Where the cars have knocked away the top layers of sand, wet sand appears darker underneath. So what may seem like a barren wasteland at first glance, is full of life right now.
A marshall and his team stop to help a participant whose tyre has popped off. Tyres are deflated to drive on sand because it increases the surface area - and so the grip. However, deflate too much with the wrong angle, and your tyre will come away from the wheel. In 10 minutes, the team have it sorted and we're on our way.
9am
Wow, I'd forgotten how serene the desert is. As we start to cross the dunes the sun comes up and everything starts to get a bit warmer. As we deflate the tyres, everyone starts to get a bit more excited - speeding up as the open dunes lay before them. And then... Just over the first baby dunes about 40 cars are stuck in the sand. But smiling faces abound and marshals are on hand to help everyone get unstuck and carry on. As the sun beams down, the sand dunes seem to sparkle: it's beautiful.
We stop on the dunes (without getting stuck!) and our driver gets out to help some of the vehicles with too much sand under their tyres. He explains some of the finer points of off-roading, the angles, how not to get stuck and I realise it's actually quite an art. He's a master of the art - and glides across the dunes.
The air is still slightly crisp out here, and there's not a cloud in sight. I think there must be a camel farm nearby, as I catch a whiff of something that smells suspiciously like dung. On our next short pit-stop we discover a camel skeleton (it's too big to be a goat and a cow this far out in the desert?)

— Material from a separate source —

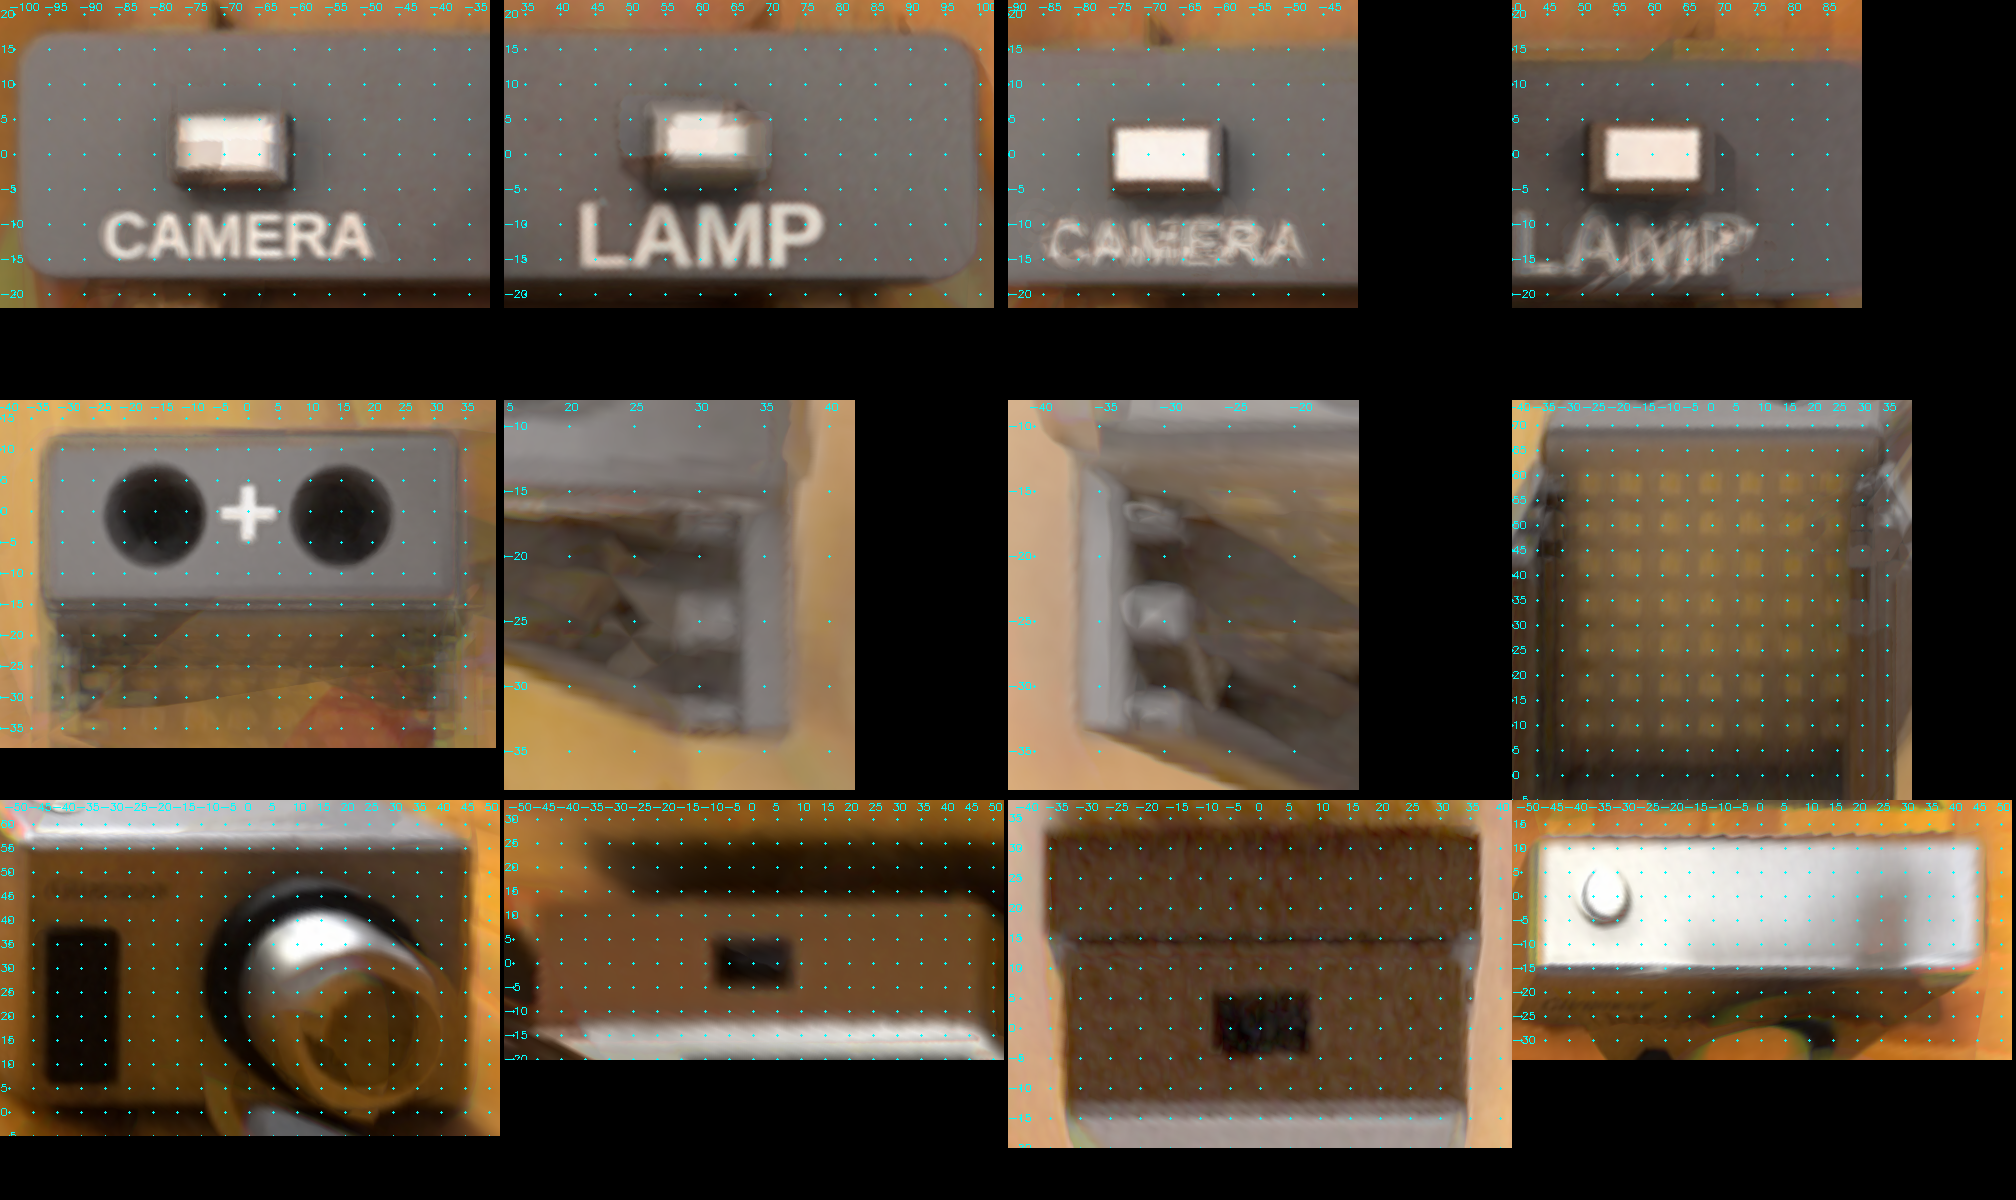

I poke around a bit and find a perfect hip bone as a souvenir of the day. There are some lumps of what look like calcified matter - maybe, I think, I'm looking at what my colleague Emmanuelle Landais wrote about.
Camels eating rubbish and plastic bags in the desert would perish after the undigestible matter solidified in their stomachs. I look at the skeleton and wonder how the animal died.
7.35am
And they're off! It was a bit weird having breakfast on the rugby 7s pitch, but nice to be on a completely green grass field for a change. The smells of the cooked breakfast were really lovely - I can't have any as I'm calorie counting, but was pleased to see a giant spread of fresh fruit. I filled up my bag with apples, bananas and pears for the journey.
Our driver is a very experienced off-roader, and the car's got so many gadgets inside it looks like something from a James Bond movie. People peer in as they pass, wondering what all the equipment's for. He passes me a booklet with some gps co-ordinates on it, Km markers and small diagrams (slightly baffling). "You're my navigator," he tells me, "like in rally driving".
Hmm, I think, it's been a while since I did any orienteering.
The first people who've warmed up and eaten their breakfast head to the start line, and an orderly queue forms as the hundreds of 4x4 cars take to the desert sands.
4.53am
I can't remember the last time I left my house this early, when I wasn't going to catch a flight. Dubai is surprisingly awake at this time of the morning - a lot of taxis on the road, drivers from Abu Dhabi (what time did they get up?) and vans making bakery deliveries. My taxi driver says he's just finishing his shift - as I'm starting mine.
When I arrive at the office, Gulf News photographer Ahmed Ramzan is standing outside. "It's really cold," he says, wrapped up in three layers of clothes and I chuckle, realising it's a cool 17 degrees Celcius - veritably hot in UK terms. "We're desert people," he says, shivering.